Enquanto a reprodução de grandes setores do proletariado da Europa Ocidental foi mediada pelo Estado de bem-estar social, o que Balibar chama de “estado nacional-social”, outras lutas se aglomeraram entre os migrantes na Europa e os proletários no “Sul Global”. [64] O trabalho informal e as atividades ilegais, os assentamentos e ocupações de terras mais significativamente, mas também o que Asef Bayat chama de invasões silenciosas, uma versão popular do que os autonomistas italianos chamaram de auto-redução em bairros e favelas pobres do Levantine e do Norte da África.[65] Mesmo quando tais atividades são empreitadas por grupos pequenos ou individuais, as tentativas de reprimir esses modos de reprodução resultaram muitas vezes em resistência popular em massa, como salienta Bayat; em suma, podemos falar delas como emergentes economias morais do proletariado.[66] Do mesmo modo, as formas muitas vezes “individualizadas” – se altamente interligadas – dos migrantes se moverem convergem frequentemente em lutas comuns quando eles se encontram com uma cerca. Bayat mostra que as estratégias de invasão silenciosa, juntamente com as organizações de resistência existentes como os sindicatos de trabalhadores, as comunidades informais em torno das mesquitas e dos clubes de fãs de futebol, eram todas condições práticas da capacidade do levante espontâneo para colocar a existência do regime de Mubarak como um problema prático.

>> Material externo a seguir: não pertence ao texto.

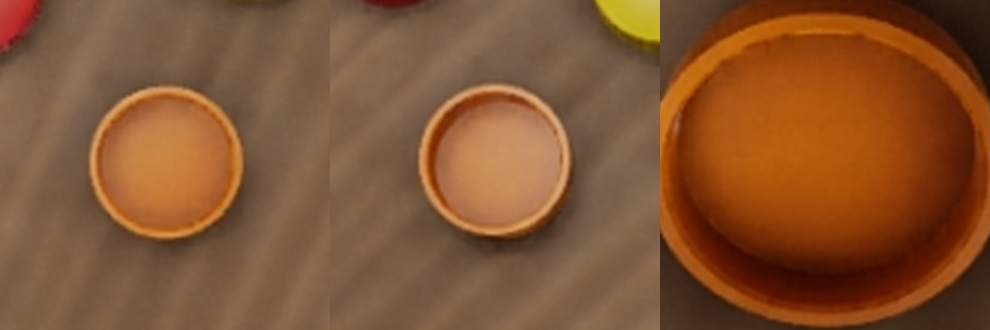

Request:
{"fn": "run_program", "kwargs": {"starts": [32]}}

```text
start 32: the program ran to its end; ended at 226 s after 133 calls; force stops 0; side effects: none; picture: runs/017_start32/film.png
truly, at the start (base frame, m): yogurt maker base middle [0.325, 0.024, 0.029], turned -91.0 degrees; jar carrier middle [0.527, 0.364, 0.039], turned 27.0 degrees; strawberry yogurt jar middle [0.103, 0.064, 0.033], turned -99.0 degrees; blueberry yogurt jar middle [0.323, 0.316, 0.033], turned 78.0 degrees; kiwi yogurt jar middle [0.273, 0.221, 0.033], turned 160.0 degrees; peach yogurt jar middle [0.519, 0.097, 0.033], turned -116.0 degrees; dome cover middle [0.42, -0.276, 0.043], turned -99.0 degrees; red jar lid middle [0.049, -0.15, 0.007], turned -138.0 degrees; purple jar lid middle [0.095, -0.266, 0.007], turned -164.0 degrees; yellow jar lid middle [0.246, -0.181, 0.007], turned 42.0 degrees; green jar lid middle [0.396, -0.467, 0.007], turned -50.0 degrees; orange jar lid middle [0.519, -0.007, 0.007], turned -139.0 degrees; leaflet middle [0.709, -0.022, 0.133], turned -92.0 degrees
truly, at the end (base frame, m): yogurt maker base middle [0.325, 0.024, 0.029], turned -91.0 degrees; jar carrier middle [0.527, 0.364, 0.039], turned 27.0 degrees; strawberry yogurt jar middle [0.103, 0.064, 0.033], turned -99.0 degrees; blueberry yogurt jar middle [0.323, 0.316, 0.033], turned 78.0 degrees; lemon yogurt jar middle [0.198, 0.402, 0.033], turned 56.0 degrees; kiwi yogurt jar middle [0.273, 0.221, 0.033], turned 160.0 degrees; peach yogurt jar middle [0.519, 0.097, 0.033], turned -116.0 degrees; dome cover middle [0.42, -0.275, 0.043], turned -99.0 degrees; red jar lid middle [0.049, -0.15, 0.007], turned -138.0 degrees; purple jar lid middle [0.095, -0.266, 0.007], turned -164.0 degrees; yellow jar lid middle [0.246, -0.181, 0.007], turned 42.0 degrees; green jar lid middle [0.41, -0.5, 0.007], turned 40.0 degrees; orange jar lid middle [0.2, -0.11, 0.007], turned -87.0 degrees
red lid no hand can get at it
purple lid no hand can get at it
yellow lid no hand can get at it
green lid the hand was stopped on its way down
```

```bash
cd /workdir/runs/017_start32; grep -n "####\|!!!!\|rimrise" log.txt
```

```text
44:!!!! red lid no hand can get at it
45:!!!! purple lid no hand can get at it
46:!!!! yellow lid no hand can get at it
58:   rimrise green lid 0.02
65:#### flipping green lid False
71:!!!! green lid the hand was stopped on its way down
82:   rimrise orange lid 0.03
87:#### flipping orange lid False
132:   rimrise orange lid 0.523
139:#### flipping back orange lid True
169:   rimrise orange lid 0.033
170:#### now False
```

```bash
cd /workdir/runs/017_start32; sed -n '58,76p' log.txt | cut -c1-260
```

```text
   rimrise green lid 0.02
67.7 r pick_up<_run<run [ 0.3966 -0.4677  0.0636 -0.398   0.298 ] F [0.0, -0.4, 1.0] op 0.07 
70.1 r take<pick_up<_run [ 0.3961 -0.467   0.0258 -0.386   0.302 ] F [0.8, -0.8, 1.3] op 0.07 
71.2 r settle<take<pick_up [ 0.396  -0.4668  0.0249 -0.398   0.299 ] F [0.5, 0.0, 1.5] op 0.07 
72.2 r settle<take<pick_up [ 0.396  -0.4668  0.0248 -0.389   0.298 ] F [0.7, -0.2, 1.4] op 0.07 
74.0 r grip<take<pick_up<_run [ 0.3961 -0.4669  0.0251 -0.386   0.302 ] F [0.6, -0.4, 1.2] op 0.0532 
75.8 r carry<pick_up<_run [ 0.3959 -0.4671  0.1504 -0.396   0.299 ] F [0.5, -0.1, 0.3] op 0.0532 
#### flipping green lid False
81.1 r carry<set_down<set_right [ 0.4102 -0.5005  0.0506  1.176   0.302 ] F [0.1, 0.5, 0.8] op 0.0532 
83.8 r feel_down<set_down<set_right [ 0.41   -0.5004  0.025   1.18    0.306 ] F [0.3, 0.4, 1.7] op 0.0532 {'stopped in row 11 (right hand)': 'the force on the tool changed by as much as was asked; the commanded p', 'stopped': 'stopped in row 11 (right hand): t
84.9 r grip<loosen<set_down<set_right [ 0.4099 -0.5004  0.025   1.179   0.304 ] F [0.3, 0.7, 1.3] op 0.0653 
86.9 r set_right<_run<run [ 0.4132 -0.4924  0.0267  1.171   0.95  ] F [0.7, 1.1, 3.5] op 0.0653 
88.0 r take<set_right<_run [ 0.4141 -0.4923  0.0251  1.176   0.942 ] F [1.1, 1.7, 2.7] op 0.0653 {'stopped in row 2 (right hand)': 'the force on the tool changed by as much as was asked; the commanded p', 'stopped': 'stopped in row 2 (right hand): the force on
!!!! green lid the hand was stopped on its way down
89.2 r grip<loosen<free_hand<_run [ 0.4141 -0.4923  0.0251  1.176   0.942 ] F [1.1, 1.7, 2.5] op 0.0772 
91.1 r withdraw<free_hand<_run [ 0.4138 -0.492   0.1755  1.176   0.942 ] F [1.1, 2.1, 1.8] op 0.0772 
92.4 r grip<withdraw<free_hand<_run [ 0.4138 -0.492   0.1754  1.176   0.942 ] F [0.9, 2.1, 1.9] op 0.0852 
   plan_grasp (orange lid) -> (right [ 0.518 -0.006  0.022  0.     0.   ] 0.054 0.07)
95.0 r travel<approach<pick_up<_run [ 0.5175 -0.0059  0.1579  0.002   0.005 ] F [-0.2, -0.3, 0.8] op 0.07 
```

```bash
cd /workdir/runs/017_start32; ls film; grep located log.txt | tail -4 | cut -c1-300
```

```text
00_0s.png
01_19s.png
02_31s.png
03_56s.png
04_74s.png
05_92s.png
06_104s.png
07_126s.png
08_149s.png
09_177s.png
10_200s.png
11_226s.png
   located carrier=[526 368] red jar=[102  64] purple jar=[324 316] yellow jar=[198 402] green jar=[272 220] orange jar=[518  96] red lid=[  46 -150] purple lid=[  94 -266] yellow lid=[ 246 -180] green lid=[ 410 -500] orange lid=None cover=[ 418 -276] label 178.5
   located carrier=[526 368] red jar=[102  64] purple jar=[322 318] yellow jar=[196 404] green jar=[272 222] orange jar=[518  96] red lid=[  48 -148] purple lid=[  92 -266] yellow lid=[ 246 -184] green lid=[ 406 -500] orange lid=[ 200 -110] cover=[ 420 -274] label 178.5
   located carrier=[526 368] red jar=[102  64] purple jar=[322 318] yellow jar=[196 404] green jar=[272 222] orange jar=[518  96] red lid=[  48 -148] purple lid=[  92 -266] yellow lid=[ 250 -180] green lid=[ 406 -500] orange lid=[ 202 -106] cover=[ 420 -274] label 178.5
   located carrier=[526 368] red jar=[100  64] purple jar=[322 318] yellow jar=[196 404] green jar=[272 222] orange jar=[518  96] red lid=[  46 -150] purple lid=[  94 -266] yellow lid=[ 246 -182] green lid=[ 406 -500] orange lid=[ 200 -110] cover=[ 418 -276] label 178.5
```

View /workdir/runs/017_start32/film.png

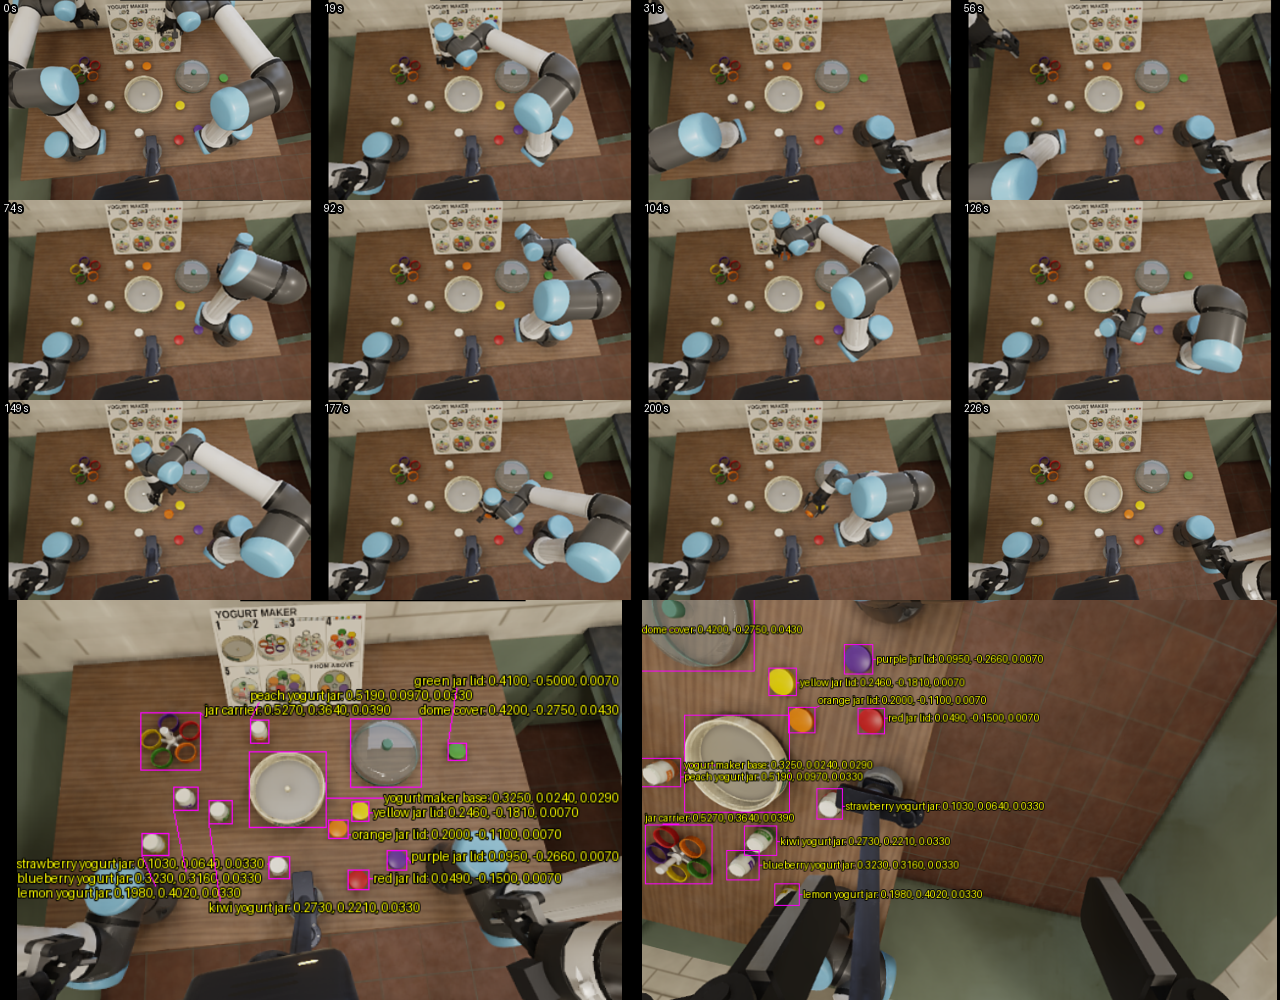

O que importa são as estratégias que podem construir a capacidade proletária de resistir e assim projetar soluções para sua miséria, isto é, ver esta como um problema e não um destino. Hoje, as táticas e estratégias para lidar e abolir a condição proletária só podem ser reduzidas às questões do Estado-Providência e dos sindicatos por meio de negligência grosseira. Além disso, essas estratégias que têm sido relevantes há muito tempo onde o “desenvolvimento” sempre foi uma ficção, serão cada vez mais importantes em uma Europa que está provincificando-se a si mesma e abolindo os direitos sociais em pacotes. As formas de organização e composição de classe possíveis e necessárias sob condições de população excedente e o aperto na reprodução proletária começam com programas de “sobrevivência”. Caso contrário, a atual aniquilação violenta e econômica da capacidade proletária de resistir e combinar impedirá qualquer cristalização revolucionária.

8. Conclusão

Começar com a questão da reprodução proletária tem várias vantagens: ela conecta imediatamente a macroanálise do capital com a urgência existencial das estratégias individuais e coletivas de vida e sobrevivência. Além disso, permite evitar sociologias positivistas de classe baseadas na compartimentação de uma população, bem como definições economicistas de classe em termos de funções econômicas dentro da divisão do trabalho. Ela nos permite pensar os aspectos estruturais e existenciais da formação de classe em conjunto, e compreender como a composição e a diferenciação são respostas ao mesmo problema.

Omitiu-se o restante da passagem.